Jesus' question about the disciples' blindness to the "yeast of the Pharisees and the yeast of Herod"— that infective unwellness of the ways of power and prestige, is a reference to Isaiah 6 which prepares the way for the motif of being made well from blindness.

Before I quote that reference, consider our reasons for quoting literary sources. We are too often in the habit of quoting to bolster our argument by using the authority of a recognised authority. (Could such a person that we quote be "a great one," (Mark 10:42) or even a yeast infection?) We also quote to avoid plagiarising.

But when Mark quotes scripture, he is saying, "Go back and read this, and read on from the words I have quoted, to look intently and see what I am talking about."

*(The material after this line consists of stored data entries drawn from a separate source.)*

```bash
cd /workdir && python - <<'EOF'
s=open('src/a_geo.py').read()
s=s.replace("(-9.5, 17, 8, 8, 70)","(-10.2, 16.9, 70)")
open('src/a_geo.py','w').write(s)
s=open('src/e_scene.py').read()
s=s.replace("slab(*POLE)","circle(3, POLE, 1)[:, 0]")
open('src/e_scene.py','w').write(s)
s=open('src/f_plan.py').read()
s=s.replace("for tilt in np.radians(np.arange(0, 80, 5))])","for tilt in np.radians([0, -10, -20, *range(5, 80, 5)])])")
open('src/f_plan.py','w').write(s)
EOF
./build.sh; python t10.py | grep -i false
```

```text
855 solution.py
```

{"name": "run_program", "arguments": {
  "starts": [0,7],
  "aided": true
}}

8Then I heard the voice of the Lord saying, ‘Whom shall I send, and who will go for us?’ And I said, ‘Here am I; send me!’ 9And he said, ‘Go and say to this people:

“Keep listening, but do not comprehend;
keep looking, but do not understand.” 
10 Make the mind of this people dull,
   and stop their ears,
   and shut their eyes,
so that they may not look with their eyes,
   and listen with their ears,
and comprehend with their minds,
   and turn and be healed.’ 
11 Then I said, ‘How long, O Lord?’ And he said:
‘Until cities lie waste
   without inhabitant,
and houses without people,
   and the land is utterly desolate; 
12 until the Lord sends everyone far away,
   and vast is the emptiness in the midst of the land. 
13 Even if a tenth part remains in it,
   it will be burned again,
like a terebinth or an oak
   whose stump remains standing
   when it is felled.’
The holy seed is its stump. 

Consider when Mark is writing to his community. All the scholarly consensus says it is around the time of the hopeless war. Jerusalem is trapped within its own walls, "shut up inside and out because of the [Romans]; no one came out and no one went in." (Joshua 6:1) For those with eyes to see, the future is obvious, but the people are powerless to change the City; the systems— the powers— (cf Ephesians 6) have taken over and are blindly driving the nation to destruction.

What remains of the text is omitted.